The fossilised tracks of dinosaurs located in a quarry in Oxfordshire, England, are to receive official protection from ‘Natural England’, the UK Government’s independent adviser on the natural environment. It is to be designated a ‘Site of Special Scientific Interest’ - the first site in England to be protected for its geological features alone.

 The tracks, which were discovered in 1997, belong to groups of large, four-footed vegetarian dinosaurs, known as sauropods, and upright-walking carnivorous theropods 165 million years ago. The tracks follow an ancient shoreline that extended from the present-day Norfolk coast, to Oxfordshire and then east through London and north Kent.

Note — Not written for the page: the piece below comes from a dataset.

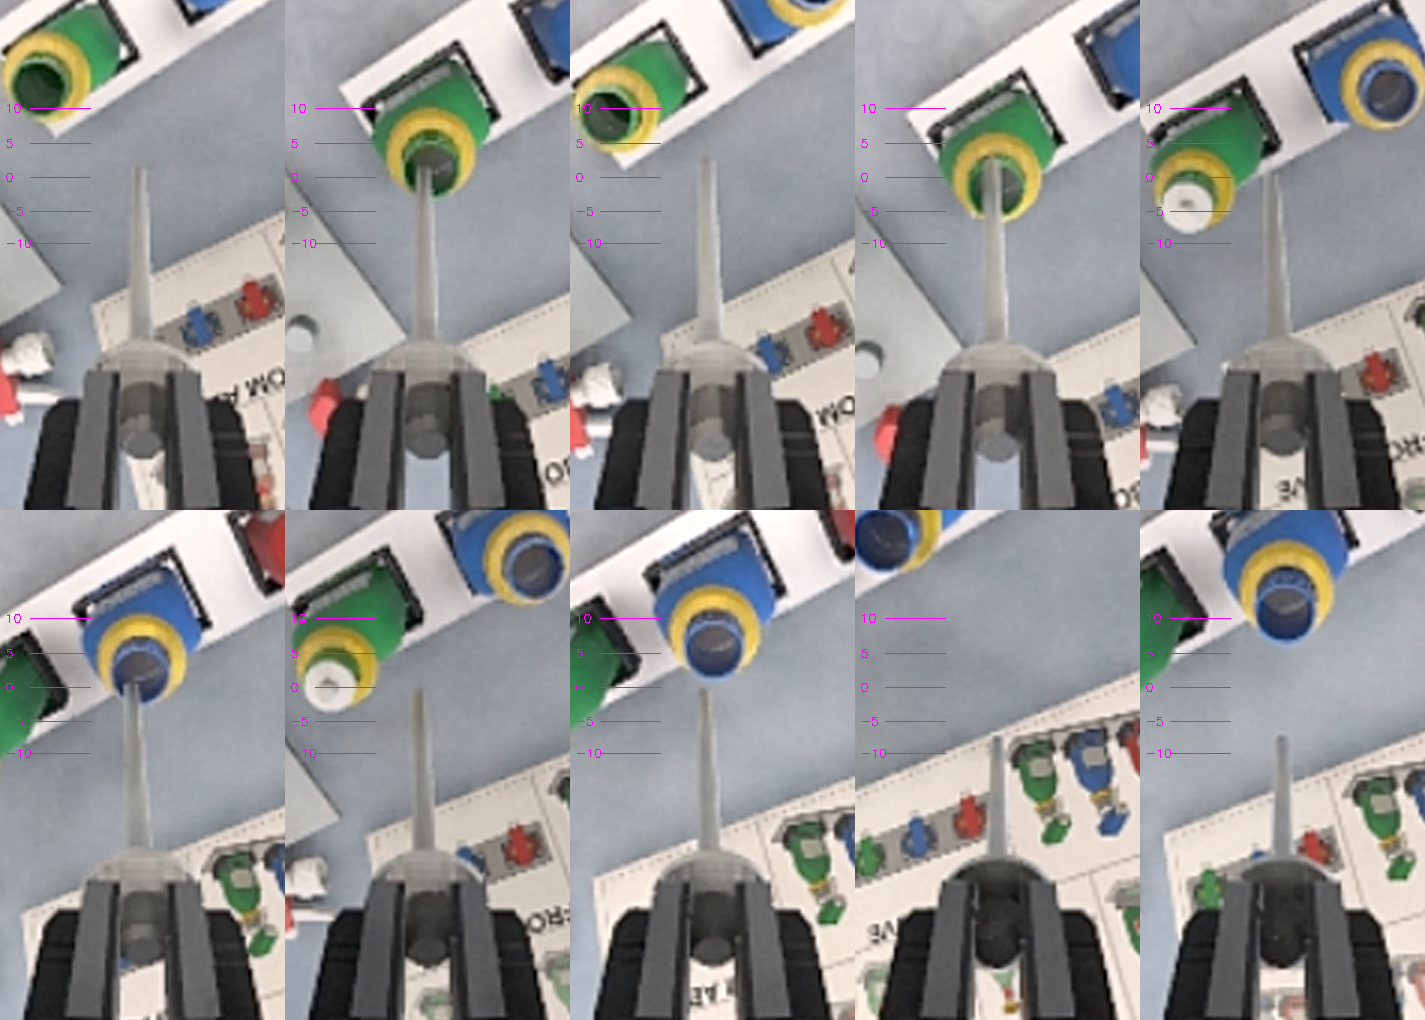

 There are up to 40 sets of tracks formed on mudflats that, according to experts, were the size of the Florida Keys and were miles from vegetated land. By observing the distance between footprints, experts believe they can predict how fast the dinosaurs were moving. It is thought that some of the species observed at the site reached speeds of up to 20 mph (32 kph).

 One type of dinosaur found at the site was the Megalosaurus or "great lizard", a type of meat-eating theropod. There is also evidence of the vegetarian Brachiosaurus and the carnivorous Tyrannosaurus.

 The footprints have been covered with a protective layer to prevent exposure to the elements and damage from erosion. The official protection from Natural England will ensure that the rare site will remain for future generations to enjoy.